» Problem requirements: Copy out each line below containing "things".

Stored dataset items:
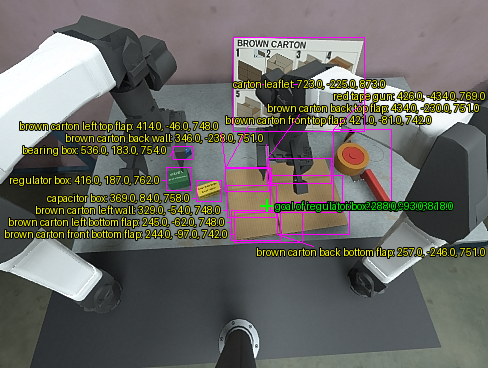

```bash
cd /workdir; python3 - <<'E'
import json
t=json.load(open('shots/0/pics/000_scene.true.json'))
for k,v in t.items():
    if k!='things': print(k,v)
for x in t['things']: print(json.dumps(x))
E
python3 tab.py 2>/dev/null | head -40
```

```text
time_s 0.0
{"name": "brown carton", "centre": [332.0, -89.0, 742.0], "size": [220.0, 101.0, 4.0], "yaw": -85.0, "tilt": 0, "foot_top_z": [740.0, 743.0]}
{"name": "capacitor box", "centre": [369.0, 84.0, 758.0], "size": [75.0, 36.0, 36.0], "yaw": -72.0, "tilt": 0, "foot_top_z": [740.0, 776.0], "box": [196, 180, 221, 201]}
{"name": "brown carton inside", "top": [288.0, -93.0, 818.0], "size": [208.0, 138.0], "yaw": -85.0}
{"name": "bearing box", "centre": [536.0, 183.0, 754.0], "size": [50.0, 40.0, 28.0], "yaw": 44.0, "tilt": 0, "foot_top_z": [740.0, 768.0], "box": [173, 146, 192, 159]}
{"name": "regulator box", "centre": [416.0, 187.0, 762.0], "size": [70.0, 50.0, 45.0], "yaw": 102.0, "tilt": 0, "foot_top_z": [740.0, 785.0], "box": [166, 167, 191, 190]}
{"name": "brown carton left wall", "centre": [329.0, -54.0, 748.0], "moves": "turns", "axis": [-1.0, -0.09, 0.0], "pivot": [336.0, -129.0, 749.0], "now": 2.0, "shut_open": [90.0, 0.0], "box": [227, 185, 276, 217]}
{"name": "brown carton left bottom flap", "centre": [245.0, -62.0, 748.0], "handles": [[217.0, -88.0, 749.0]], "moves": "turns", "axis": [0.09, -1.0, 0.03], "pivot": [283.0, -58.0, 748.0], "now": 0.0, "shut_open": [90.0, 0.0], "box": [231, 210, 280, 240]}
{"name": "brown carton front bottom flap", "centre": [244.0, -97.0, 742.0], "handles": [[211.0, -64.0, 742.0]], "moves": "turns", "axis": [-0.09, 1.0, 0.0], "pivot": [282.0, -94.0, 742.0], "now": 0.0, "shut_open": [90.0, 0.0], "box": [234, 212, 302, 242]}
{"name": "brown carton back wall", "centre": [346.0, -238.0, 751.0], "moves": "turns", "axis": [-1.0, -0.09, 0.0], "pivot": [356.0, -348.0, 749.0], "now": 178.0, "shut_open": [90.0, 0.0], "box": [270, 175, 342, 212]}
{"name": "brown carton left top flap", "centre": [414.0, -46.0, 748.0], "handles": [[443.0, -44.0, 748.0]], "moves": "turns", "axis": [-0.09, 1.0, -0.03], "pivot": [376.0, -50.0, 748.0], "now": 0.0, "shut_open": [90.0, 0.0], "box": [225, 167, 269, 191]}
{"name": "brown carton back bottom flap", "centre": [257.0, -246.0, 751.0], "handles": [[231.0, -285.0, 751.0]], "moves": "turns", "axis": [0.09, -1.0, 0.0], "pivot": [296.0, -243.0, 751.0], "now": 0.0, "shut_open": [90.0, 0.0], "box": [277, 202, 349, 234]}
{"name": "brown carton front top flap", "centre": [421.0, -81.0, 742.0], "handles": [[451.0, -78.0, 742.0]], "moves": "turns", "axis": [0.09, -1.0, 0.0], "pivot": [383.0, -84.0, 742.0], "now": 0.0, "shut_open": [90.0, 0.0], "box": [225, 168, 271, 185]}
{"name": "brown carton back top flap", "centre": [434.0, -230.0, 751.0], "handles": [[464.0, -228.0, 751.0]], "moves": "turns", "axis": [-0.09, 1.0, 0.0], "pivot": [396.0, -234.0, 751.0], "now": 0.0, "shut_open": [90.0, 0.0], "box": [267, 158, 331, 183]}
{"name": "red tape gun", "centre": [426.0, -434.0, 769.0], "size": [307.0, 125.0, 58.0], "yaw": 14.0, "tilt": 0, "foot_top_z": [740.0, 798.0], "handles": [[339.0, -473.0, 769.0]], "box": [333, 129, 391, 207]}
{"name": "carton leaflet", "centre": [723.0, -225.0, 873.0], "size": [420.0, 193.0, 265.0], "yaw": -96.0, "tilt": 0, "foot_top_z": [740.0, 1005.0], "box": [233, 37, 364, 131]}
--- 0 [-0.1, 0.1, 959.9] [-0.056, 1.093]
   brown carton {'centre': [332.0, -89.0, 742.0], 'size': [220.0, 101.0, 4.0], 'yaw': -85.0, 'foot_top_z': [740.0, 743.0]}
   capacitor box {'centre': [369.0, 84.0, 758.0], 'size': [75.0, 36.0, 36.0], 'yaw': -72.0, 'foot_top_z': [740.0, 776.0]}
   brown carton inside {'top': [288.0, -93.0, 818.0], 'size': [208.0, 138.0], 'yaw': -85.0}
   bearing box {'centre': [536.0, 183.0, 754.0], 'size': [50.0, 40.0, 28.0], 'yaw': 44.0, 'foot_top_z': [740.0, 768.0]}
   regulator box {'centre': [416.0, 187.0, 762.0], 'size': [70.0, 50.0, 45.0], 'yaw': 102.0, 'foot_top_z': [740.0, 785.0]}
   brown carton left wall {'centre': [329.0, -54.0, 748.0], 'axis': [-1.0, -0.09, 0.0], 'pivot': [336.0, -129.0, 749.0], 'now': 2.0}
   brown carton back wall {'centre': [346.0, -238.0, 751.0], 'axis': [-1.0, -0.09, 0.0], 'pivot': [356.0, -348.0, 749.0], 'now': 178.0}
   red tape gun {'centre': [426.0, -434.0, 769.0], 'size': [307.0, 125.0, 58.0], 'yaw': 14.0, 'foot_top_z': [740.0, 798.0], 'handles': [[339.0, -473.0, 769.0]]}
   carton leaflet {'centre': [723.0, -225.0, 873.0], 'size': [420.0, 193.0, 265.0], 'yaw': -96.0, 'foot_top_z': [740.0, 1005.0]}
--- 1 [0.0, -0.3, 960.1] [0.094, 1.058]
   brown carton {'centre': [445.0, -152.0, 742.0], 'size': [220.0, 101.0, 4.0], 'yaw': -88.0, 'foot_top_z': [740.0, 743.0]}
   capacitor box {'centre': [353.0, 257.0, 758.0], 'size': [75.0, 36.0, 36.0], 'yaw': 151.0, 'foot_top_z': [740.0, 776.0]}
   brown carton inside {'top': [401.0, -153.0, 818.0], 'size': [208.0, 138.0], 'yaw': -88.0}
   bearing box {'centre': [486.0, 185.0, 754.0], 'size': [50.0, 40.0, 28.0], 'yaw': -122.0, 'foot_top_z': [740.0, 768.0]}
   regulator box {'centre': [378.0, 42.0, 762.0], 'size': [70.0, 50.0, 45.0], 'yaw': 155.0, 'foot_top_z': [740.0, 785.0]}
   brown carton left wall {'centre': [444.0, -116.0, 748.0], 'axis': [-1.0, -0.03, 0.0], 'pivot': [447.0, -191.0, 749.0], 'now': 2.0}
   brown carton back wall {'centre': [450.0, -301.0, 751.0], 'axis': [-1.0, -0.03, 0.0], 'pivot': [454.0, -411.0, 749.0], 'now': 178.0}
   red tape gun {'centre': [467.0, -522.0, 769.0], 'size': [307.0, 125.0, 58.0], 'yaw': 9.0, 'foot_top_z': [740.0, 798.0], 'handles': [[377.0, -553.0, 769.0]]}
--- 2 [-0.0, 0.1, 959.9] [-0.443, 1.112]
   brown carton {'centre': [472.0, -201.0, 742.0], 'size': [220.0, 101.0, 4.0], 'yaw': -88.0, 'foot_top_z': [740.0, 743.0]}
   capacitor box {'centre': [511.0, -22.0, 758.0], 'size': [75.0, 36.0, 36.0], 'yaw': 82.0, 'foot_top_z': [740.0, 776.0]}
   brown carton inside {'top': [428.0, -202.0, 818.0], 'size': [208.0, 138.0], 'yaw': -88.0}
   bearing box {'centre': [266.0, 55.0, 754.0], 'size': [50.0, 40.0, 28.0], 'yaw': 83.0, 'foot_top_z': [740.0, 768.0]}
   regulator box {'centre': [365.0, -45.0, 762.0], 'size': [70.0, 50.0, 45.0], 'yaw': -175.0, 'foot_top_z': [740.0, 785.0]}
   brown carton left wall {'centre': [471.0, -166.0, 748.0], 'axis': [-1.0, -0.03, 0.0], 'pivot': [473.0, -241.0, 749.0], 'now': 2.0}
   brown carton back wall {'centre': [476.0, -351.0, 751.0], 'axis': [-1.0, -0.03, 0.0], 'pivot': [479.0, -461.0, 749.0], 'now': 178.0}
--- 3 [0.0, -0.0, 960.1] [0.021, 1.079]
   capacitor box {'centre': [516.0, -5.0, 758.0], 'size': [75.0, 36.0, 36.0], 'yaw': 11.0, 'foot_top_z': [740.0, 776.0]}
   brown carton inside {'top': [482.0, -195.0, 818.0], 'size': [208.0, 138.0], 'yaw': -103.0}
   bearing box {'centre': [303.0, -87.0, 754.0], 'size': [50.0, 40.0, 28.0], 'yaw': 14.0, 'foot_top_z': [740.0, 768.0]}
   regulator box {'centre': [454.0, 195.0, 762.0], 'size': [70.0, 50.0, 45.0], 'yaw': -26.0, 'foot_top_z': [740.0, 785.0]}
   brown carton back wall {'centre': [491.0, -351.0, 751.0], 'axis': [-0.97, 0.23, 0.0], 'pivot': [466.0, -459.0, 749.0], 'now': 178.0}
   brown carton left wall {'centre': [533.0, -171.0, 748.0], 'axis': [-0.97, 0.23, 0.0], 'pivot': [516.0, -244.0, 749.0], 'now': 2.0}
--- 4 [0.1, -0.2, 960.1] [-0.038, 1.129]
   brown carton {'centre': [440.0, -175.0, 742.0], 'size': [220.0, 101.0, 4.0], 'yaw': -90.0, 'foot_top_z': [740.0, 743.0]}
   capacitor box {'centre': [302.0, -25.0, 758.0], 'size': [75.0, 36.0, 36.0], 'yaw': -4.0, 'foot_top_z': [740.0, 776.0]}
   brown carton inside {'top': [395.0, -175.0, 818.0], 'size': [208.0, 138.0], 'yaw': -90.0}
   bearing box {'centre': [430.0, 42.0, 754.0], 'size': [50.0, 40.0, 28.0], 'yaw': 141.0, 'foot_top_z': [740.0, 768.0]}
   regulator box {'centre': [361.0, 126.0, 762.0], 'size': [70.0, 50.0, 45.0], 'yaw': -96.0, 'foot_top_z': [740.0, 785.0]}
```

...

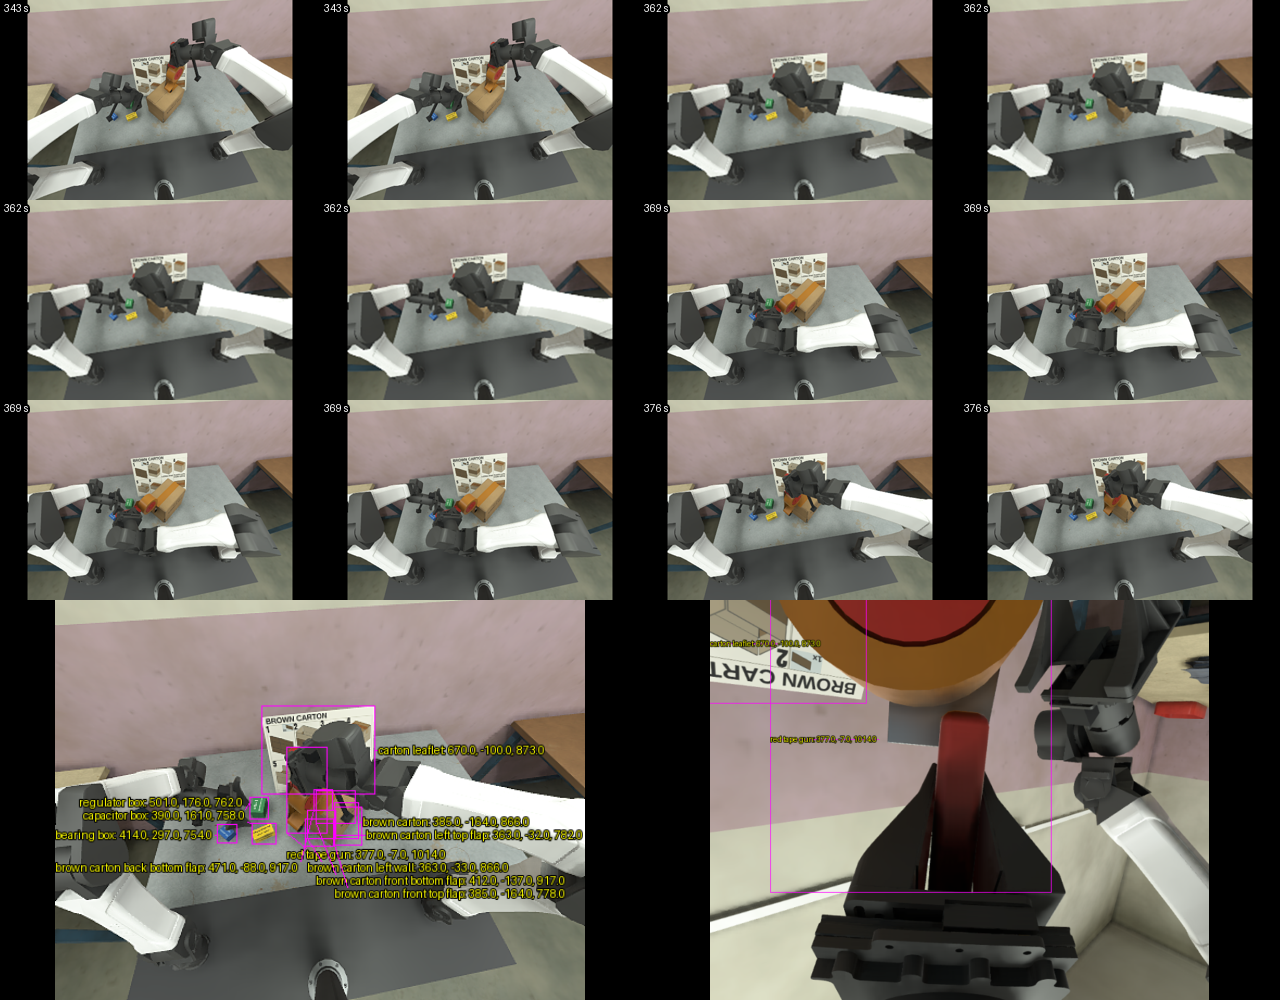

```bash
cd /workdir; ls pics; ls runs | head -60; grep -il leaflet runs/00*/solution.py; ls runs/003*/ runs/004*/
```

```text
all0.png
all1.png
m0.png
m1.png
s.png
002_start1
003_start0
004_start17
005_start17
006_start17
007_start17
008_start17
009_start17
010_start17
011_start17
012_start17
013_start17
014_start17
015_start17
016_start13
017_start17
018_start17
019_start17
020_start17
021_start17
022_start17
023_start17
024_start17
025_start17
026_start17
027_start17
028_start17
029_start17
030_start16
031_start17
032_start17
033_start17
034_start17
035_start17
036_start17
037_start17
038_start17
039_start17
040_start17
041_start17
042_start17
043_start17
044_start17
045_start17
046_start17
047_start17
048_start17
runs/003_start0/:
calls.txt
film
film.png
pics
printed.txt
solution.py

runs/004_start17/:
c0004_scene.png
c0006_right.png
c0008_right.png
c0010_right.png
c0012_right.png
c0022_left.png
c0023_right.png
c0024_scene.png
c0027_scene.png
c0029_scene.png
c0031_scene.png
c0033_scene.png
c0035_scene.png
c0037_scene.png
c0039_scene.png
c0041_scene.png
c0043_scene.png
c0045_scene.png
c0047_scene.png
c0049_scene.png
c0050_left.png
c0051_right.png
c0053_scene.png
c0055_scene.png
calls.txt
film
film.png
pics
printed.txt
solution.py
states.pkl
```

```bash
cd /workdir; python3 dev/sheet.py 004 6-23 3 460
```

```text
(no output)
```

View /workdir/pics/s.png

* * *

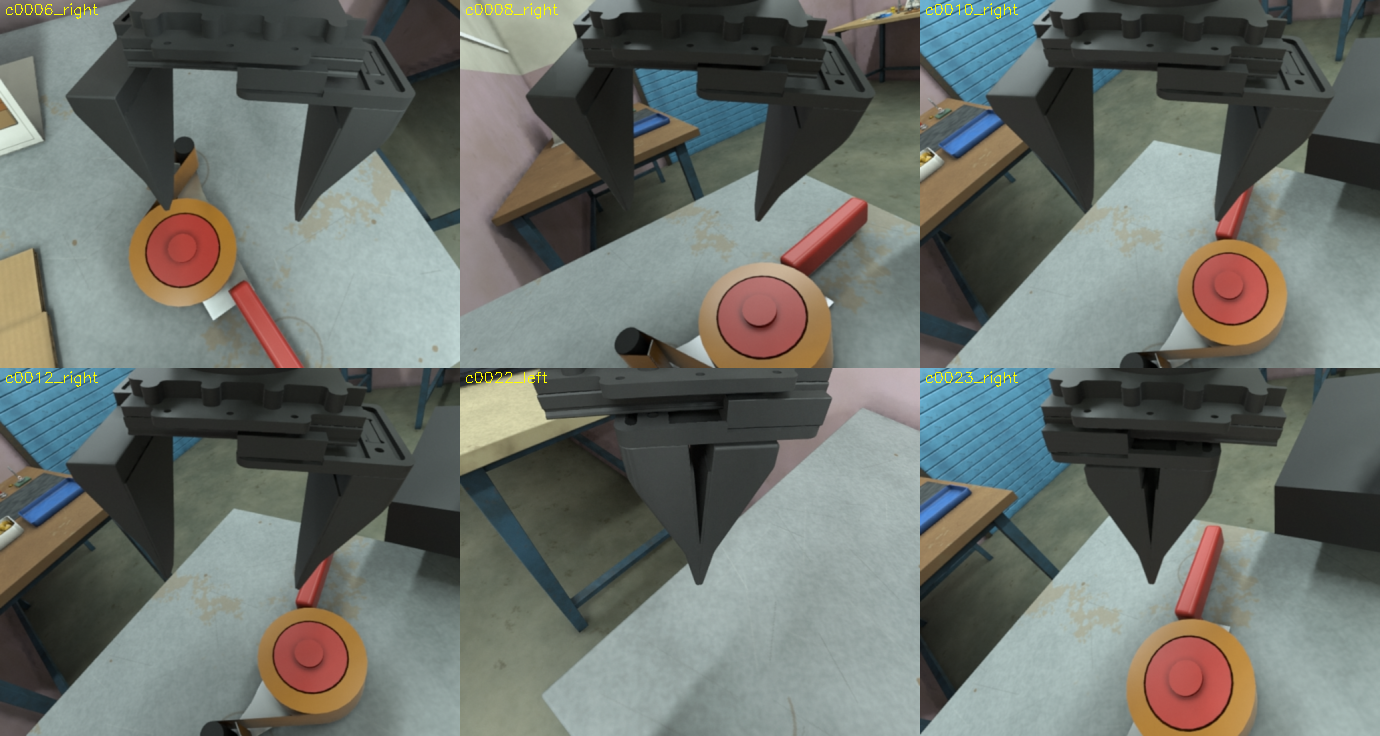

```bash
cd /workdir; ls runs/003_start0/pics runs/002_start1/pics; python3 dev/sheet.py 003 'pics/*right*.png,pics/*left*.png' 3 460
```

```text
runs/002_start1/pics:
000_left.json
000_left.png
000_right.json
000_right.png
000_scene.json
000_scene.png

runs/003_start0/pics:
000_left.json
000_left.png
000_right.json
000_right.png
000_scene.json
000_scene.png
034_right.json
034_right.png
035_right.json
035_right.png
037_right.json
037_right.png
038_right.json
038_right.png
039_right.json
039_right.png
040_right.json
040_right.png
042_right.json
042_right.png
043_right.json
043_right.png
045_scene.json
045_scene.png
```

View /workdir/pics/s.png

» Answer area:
    if k!='things': print(k,v)
for x in t['things']: print(json.dumps(x))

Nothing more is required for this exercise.